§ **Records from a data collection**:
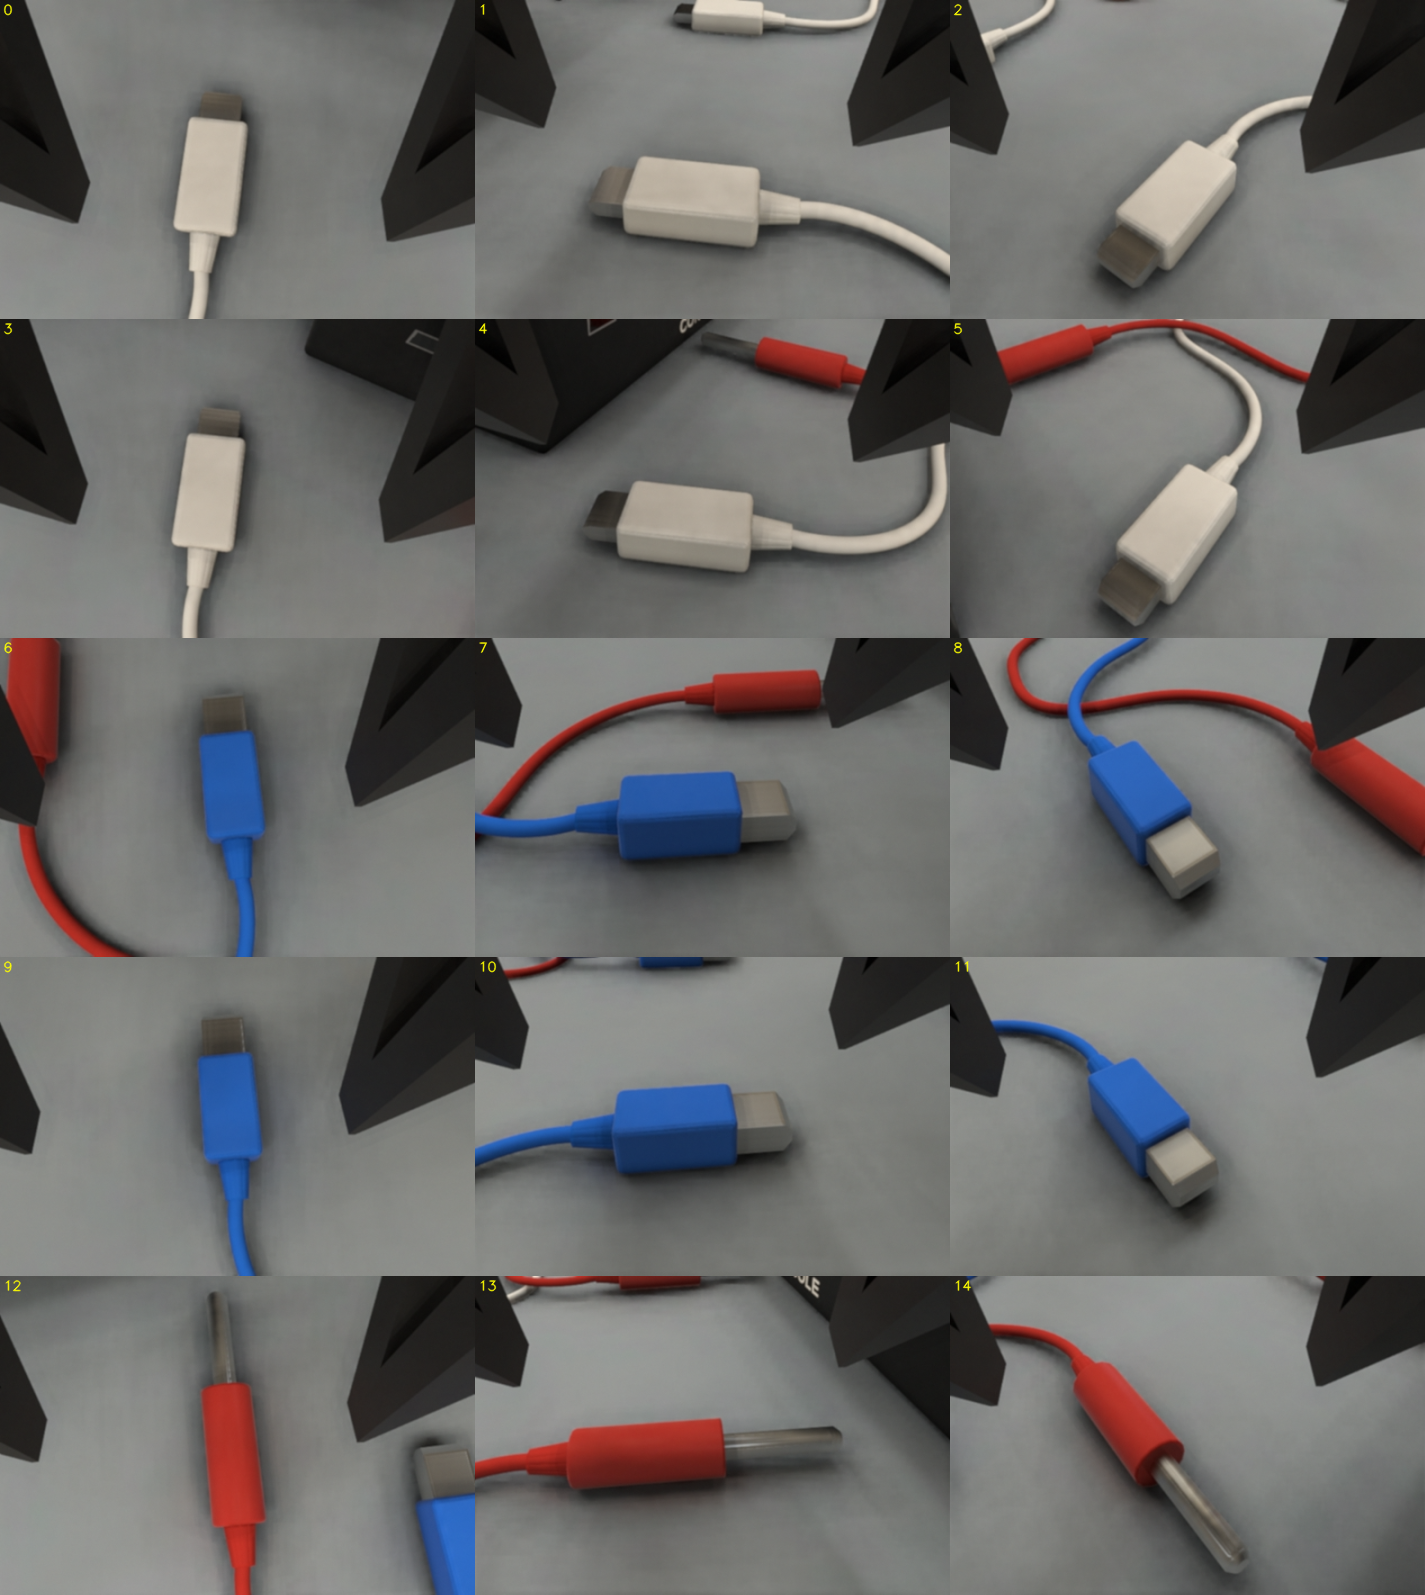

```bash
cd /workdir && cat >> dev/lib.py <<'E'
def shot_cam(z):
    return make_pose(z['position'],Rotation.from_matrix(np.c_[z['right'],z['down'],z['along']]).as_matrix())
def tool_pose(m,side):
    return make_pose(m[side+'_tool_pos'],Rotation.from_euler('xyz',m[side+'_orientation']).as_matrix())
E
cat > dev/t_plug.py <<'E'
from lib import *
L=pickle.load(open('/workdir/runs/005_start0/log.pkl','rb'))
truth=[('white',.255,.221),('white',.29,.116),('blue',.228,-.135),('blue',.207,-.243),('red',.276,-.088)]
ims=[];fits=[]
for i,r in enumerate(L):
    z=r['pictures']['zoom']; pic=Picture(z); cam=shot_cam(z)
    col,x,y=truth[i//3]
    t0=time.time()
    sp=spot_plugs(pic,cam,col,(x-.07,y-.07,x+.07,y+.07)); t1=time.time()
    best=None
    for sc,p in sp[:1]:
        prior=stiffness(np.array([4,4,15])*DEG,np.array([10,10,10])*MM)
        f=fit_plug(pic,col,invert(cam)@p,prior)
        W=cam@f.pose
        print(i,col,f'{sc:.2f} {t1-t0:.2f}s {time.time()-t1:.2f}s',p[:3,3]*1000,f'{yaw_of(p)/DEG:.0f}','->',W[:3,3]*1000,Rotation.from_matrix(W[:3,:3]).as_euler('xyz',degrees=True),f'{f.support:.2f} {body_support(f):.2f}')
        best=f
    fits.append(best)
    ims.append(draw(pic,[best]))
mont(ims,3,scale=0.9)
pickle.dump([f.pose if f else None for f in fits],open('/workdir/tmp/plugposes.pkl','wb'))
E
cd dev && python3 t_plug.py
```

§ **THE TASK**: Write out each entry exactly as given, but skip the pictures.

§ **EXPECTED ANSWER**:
```bash
cd /workdir && cat >> dev/lib.py <<'E'
def shot_cam(z):
    return make_pose(z['position'],Rotation.from_matrix(np.c_[z['right'],z['down'],z['along']]).as_matrix())
def tool_pose(m,side):
    return make_pose(m[side+'_tool_pos'],Rotation.from_euler('xyz',m[side+'_orientation']).as_matrix())
E
cat > dev/t_plug.py <<'E'
from lib import *
L=pickle.load(open('/workdir/runs/005_start0/log.pkl','rb'))
truth=[('white',.255,.221),('white',.29,.116),('blue',.228,-.135),('blue',.207,-.243),('red',.276,-.088)]
ims=[];fits=[]
for i,r in enumerate(L):
    z=r['pictures']['zoom']; pic=Picture(z); cam=shot_cam(z)
    col,x,y=truth[i//3]
    t0=time.time()
    sp=spot_plugs(pic,cam,col,(x-.07,y-.07,x+.07,y+.07)); t1=time.time()
    best=None
    for sc,p in sp[:1]:
        prior=stiffness(np.array([4,4,15])*DEG,np.array([10,10,10])*MM)
        f=fit_plug(pic,col,invert(cam)@p,prior)
        W=cam@f.pose
        print(i,col,f'{sc:.2f} {t1-t0:.2f}s {time.time()-t1:.2f}s',p[:3,3]*1000,f'{yaw_of(p)/DEG:.0f}','->',W[:3,3]*1000,Rotation.from_matrix(W[:3,:3]).as_euler('xyz',degrees=True),f'{f.support:.2f} {body_support(f):.2f}')
        best=f
    fits.append(best)
    ims.append(draw(pic,[best]))
mont(ims,3,scale=0.9)
pickle.dump([f.pose if f else None for f in fits],open('/workdir/tmp/plugposes.pkl','wb'))
E
cd dev && python3 t_plug.py
```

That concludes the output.